International career
- Years: Team / Apps / (Points)
- 2004–2015: Georgia / 53 / (40)

= Davit Zirakashvili =

Georgia international rugby union player

Davit Zirakashvili (დავით ზირაქაშვილი, born 10 October 1983) is a former Georgian rugby union player. He played most of his career for Clermont in the top French professional rugby league, the Top 14. He played as a tighthead prop. He is seen as one of Georgia's finest ever rugby players and was voted Georgian sportsman of the year in 2010.

==Career==
Zirakashvili originally came from a wrestling background, but switched to rugby in 2000. He moved to France in 2002 to play with Fédérale 1 side Aubenas. He moved up the leagues to the Top 14 in the 2004/05 season to play with Clermont where he joined his Georgian compatriot Goderdzi Shvelidze. He also made his debut for Georgia in 2004 against Uruguay.
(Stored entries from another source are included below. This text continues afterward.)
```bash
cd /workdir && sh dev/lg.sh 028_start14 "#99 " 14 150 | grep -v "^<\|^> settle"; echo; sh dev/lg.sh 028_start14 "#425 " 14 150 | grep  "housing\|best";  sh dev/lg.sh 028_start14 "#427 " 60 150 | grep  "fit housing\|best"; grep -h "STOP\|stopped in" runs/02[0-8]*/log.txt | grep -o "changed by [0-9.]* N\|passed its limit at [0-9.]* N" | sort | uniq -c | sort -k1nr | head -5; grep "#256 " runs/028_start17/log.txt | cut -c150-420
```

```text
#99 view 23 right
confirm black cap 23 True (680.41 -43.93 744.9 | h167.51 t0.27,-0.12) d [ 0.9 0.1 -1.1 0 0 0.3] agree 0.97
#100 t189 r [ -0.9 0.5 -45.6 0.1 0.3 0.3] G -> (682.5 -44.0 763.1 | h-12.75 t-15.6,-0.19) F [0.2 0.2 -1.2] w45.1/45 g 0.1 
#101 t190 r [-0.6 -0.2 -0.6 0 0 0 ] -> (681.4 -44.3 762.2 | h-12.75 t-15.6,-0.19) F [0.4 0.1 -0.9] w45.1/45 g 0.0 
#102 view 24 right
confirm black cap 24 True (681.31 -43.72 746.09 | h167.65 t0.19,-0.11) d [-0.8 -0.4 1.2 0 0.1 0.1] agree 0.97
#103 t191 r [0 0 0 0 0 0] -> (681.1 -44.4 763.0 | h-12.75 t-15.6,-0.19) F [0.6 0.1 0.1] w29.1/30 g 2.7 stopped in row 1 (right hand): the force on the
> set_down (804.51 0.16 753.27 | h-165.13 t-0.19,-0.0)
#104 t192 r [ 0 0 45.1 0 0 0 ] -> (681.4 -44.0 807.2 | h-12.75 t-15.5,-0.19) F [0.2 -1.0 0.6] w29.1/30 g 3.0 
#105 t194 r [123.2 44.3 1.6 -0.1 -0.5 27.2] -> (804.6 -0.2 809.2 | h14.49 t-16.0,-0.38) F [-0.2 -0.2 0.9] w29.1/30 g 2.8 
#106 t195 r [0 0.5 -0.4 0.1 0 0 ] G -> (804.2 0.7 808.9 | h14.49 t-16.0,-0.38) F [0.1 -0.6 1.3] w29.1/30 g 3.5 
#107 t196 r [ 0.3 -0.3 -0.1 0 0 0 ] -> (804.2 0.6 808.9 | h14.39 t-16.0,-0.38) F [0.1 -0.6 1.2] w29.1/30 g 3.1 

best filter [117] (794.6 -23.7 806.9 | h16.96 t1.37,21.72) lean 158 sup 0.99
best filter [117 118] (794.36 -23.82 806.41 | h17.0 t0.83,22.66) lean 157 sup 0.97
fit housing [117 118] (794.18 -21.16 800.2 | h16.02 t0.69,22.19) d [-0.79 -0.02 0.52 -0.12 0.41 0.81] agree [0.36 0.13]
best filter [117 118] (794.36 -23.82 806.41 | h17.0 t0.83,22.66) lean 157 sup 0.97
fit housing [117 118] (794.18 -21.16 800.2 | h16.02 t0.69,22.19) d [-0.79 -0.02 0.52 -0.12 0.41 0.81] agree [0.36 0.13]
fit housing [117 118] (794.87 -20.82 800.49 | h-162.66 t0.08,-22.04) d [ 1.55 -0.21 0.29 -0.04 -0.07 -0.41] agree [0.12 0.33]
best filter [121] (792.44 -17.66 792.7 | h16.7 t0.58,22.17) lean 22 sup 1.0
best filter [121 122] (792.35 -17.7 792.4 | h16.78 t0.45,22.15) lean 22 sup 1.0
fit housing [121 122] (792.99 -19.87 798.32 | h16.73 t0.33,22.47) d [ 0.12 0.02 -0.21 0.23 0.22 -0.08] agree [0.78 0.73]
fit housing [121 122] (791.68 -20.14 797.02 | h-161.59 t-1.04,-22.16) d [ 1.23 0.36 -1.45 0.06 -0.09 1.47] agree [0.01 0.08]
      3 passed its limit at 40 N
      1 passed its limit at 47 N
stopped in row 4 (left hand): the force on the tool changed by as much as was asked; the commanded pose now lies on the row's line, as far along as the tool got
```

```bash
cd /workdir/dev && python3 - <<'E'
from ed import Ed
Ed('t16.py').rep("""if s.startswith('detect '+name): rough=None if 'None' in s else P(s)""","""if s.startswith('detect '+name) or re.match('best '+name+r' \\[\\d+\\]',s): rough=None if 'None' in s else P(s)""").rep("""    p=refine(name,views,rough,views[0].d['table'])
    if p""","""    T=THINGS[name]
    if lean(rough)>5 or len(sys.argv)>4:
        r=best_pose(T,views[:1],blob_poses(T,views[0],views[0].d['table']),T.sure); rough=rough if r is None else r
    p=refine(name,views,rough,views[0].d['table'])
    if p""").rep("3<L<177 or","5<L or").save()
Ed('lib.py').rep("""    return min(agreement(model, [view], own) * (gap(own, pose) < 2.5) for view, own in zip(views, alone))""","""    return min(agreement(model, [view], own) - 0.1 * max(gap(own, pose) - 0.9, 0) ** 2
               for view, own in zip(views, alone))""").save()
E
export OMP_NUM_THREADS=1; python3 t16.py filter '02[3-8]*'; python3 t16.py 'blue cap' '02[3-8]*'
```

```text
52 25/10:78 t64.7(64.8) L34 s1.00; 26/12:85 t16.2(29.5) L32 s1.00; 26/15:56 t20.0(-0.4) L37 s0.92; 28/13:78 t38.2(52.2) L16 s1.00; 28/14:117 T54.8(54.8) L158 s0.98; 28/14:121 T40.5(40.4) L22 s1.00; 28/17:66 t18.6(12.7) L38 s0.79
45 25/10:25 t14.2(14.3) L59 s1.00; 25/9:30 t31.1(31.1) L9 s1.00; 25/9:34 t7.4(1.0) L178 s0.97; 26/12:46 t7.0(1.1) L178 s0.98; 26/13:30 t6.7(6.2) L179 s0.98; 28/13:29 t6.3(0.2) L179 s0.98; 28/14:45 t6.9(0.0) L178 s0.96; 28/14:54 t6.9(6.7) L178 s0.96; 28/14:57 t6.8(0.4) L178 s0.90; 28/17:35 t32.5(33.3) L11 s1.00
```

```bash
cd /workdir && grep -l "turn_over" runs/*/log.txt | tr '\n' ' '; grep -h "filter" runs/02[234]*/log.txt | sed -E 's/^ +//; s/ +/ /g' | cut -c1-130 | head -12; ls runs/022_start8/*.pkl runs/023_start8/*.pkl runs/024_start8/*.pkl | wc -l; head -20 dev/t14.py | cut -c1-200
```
He soon became an important member of both the Clermont and Georgia side. He played in all four of the consecutive Top 14 finals Clermont reached between 2007 and 2010, he scored a try in the 2008 Top 14 final against Toulouse and in 2010 became the first Georgian player to win the Top 14, and represented Georgia in both the 2007 and 2011 World Cups.

In 2010, Zirakashvili was voted Georgian sportsman of the year after some crucial performances for both club and country. He was part of a Georgian scrum which scored three penalty tries and also a pushover try in the calendar year, he also a memorable solo try from 45 metres out against Russia in Trabzon and an important try against Canada. His scrummaging was a key factor in Georgia recording wins against both Canada and USA for the first time, whilst at club level he was part of Clermont's Top 14 winning side. Zirakashvili was also mentioned as one of the best tighthead props of the year in world rugby by The Daily Telegraph.